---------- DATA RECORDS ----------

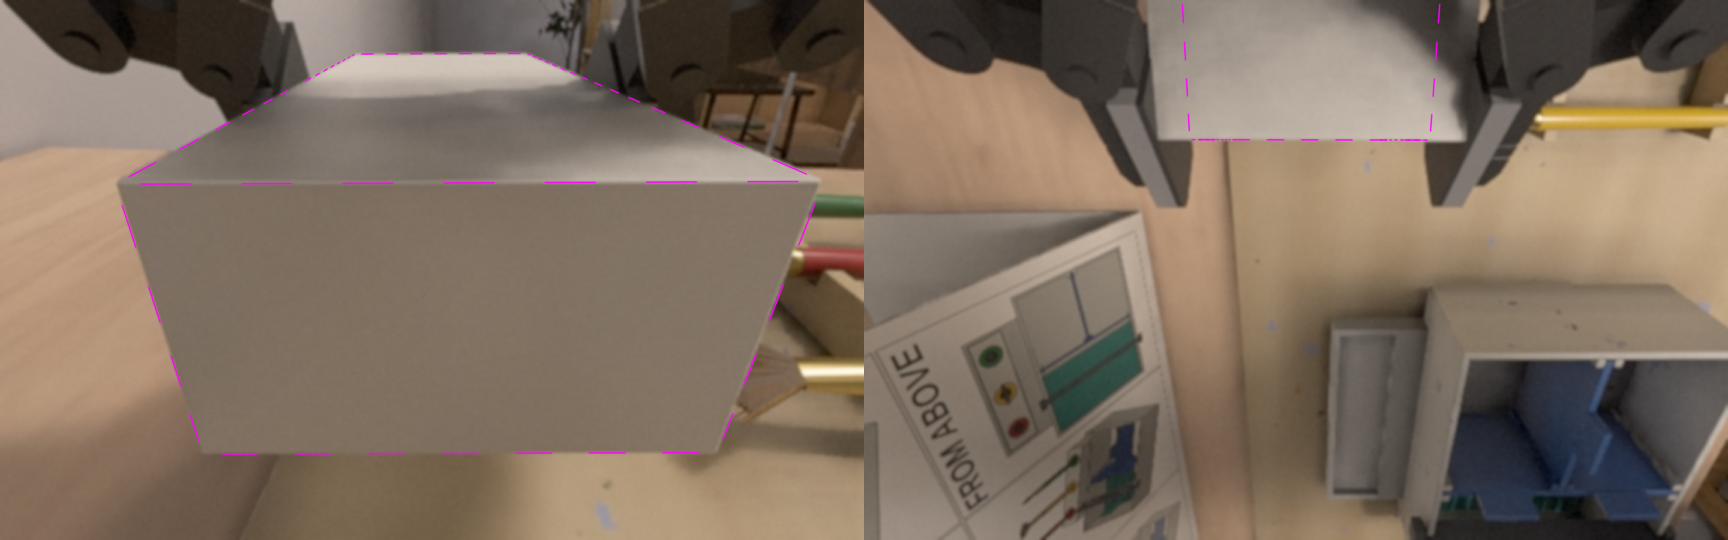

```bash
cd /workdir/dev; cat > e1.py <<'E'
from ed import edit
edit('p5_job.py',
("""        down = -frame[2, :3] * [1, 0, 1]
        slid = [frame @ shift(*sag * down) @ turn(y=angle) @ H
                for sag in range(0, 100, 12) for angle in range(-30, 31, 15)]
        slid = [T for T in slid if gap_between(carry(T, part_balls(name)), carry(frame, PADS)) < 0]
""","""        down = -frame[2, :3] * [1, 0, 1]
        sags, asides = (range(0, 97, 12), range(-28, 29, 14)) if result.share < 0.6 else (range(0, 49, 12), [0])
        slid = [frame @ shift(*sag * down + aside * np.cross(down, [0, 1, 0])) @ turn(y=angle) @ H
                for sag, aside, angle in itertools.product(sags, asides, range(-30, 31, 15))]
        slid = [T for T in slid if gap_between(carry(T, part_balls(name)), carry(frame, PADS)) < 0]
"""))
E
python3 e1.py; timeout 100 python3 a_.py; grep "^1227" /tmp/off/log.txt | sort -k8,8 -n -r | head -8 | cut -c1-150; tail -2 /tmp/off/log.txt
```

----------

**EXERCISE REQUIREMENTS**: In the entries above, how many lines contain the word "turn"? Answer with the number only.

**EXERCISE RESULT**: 2